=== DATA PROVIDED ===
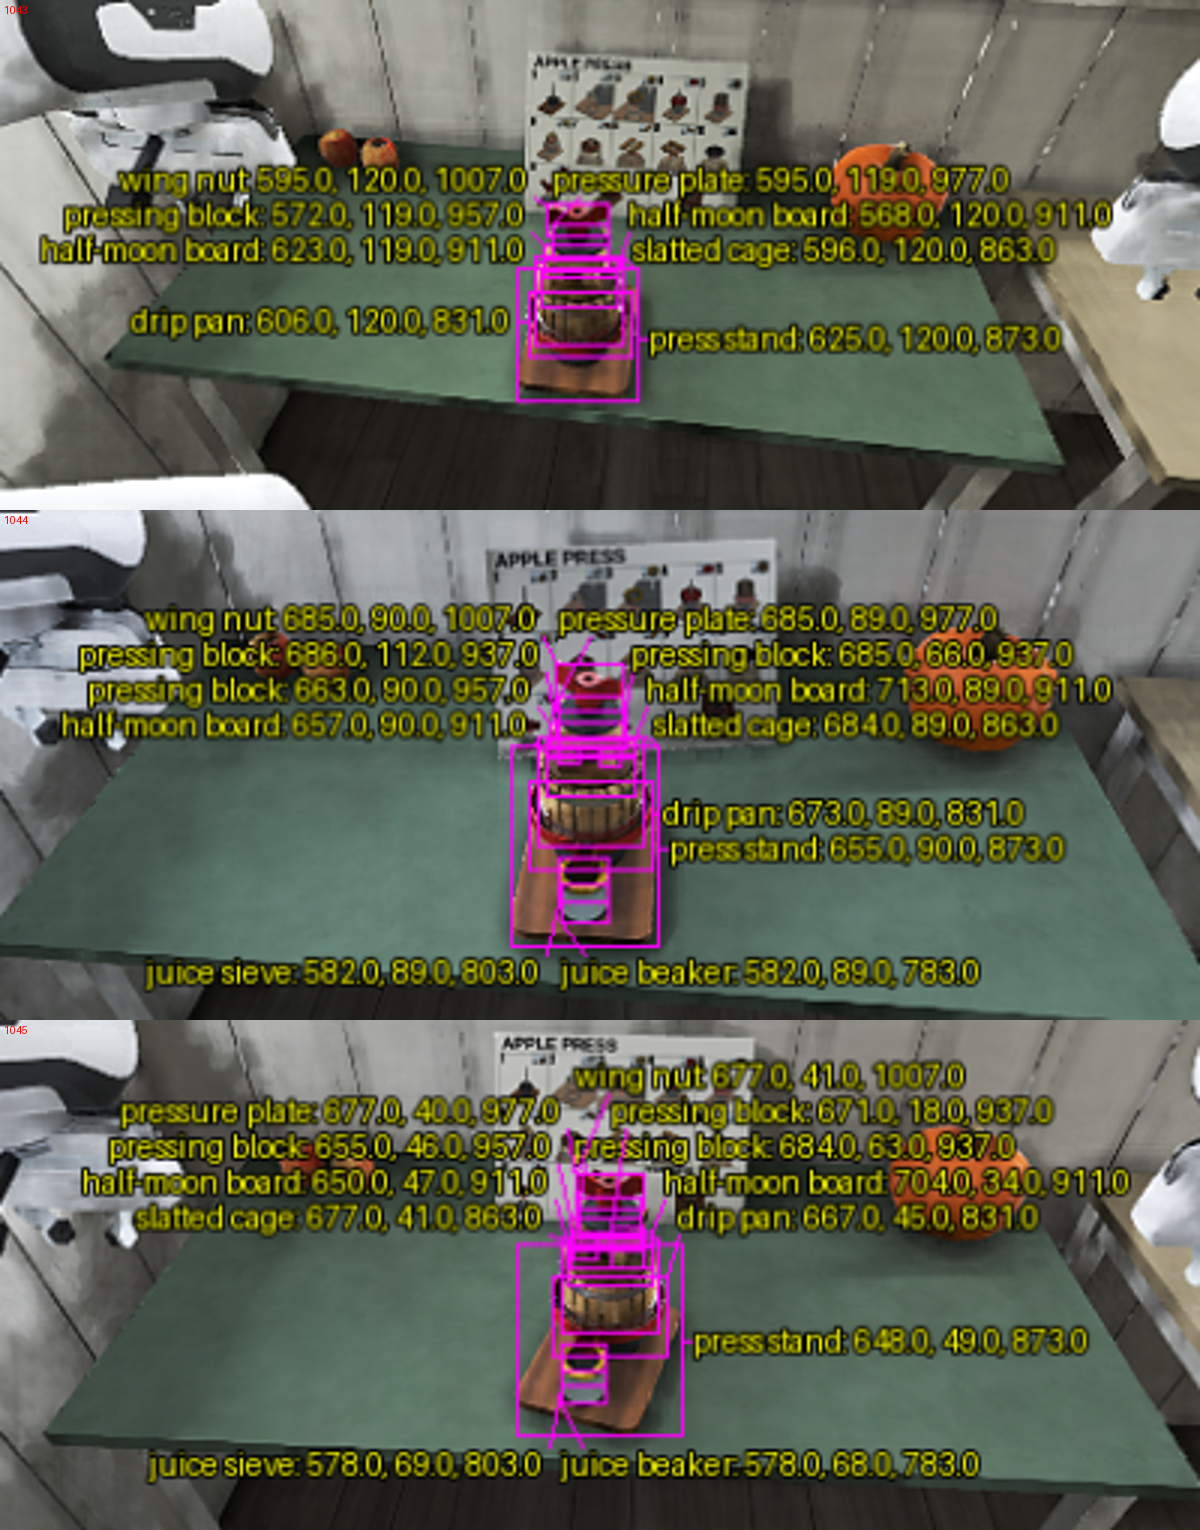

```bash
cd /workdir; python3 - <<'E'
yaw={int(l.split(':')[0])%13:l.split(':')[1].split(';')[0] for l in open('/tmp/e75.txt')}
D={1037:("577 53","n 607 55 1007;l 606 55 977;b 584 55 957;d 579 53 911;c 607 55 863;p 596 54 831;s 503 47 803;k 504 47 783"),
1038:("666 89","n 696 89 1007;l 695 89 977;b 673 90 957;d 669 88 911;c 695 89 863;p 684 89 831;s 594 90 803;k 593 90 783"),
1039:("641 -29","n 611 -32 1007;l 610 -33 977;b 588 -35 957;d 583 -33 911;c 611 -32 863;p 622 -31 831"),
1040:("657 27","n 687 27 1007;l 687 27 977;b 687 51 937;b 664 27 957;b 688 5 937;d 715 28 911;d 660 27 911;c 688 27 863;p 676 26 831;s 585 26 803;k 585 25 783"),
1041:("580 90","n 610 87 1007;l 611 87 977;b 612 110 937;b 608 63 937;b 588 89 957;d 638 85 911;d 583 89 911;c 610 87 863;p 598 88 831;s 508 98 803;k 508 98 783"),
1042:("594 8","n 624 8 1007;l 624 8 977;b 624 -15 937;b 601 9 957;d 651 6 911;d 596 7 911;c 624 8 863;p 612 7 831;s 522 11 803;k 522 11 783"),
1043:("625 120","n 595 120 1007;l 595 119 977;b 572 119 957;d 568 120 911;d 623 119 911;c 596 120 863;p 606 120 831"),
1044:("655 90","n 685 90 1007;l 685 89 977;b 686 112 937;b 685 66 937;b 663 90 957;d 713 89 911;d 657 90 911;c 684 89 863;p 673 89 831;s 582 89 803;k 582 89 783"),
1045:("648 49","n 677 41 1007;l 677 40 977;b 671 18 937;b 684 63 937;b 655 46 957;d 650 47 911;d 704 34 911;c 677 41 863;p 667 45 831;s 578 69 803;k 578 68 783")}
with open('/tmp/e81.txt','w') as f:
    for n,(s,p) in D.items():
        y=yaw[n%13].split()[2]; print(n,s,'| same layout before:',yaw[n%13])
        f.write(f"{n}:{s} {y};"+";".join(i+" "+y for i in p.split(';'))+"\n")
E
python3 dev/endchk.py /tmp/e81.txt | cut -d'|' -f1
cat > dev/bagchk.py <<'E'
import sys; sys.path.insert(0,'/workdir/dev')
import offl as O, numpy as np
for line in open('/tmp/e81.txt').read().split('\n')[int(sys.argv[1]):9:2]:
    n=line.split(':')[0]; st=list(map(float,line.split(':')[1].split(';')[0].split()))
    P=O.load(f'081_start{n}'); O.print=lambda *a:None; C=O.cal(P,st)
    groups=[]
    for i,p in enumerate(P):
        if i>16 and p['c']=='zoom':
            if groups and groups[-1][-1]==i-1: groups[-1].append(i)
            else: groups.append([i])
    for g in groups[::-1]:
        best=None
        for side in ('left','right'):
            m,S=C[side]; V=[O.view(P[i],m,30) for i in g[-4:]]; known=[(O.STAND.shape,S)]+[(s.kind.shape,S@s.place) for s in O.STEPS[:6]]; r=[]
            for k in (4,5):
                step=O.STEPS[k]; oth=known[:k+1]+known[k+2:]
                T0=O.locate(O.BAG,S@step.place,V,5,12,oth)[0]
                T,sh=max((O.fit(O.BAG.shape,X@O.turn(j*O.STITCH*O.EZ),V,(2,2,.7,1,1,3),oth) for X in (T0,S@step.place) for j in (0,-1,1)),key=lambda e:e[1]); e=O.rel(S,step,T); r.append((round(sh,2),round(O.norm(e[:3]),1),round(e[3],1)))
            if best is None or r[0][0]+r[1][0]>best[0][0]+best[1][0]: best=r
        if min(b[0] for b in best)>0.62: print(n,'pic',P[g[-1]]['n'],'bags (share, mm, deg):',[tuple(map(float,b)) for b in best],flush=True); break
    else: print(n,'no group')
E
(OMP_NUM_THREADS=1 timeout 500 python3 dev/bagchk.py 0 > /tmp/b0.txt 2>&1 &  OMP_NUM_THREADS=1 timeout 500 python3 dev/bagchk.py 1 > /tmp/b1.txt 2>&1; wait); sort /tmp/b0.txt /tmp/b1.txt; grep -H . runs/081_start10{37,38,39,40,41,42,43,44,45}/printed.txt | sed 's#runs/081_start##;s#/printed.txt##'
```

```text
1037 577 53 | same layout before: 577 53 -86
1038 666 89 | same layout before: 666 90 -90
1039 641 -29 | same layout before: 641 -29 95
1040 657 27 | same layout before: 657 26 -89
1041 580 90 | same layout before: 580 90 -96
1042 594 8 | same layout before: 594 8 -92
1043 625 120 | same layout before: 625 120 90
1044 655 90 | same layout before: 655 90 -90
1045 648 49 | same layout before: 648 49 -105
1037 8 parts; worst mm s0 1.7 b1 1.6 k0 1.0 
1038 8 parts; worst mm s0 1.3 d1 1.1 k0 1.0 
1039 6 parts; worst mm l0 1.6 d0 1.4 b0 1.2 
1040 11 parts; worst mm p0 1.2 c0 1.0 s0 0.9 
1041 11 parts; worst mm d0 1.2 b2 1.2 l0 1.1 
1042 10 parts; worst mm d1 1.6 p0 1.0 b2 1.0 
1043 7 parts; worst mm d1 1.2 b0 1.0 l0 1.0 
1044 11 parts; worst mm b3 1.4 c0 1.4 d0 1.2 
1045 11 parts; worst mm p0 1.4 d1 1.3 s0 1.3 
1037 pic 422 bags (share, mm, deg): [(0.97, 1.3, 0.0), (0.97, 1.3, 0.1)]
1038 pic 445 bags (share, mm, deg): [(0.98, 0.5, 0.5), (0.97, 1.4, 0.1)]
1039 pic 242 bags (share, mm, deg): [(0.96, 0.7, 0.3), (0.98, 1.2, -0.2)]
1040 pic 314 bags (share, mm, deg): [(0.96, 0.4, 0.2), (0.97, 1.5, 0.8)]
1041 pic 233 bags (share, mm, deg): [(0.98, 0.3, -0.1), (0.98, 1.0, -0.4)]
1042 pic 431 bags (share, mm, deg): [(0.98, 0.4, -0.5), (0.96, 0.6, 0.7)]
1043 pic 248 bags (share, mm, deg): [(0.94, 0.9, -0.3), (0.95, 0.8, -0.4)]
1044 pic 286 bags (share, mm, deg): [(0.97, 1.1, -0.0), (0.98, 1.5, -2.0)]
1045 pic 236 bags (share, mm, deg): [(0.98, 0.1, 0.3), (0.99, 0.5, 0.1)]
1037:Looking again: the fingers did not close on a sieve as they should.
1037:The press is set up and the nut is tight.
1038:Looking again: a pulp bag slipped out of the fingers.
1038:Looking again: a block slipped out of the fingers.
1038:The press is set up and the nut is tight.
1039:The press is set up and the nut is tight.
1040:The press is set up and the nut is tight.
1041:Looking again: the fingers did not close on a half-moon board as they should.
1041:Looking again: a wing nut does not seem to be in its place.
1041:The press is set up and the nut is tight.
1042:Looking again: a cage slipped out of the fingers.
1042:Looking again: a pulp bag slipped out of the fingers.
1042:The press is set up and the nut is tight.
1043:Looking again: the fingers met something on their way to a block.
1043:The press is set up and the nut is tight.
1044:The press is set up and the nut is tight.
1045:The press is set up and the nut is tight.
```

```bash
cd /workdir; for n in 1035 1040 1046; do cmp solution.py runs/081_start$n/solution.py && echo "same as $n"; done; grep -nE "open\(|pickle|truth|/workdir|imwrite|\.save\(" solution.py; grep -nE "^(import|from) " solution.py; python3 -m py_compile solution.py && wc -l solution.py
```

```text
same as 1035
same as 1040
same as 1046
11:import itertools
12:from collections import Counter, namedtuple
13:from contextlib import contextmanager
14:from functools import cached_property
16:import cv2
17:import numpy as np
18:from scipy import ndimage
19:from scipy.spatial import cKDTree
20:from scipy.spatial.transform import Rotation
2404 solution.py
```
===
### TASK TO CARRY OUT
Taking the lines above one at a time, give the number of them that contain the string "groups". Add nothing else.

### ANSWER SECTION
4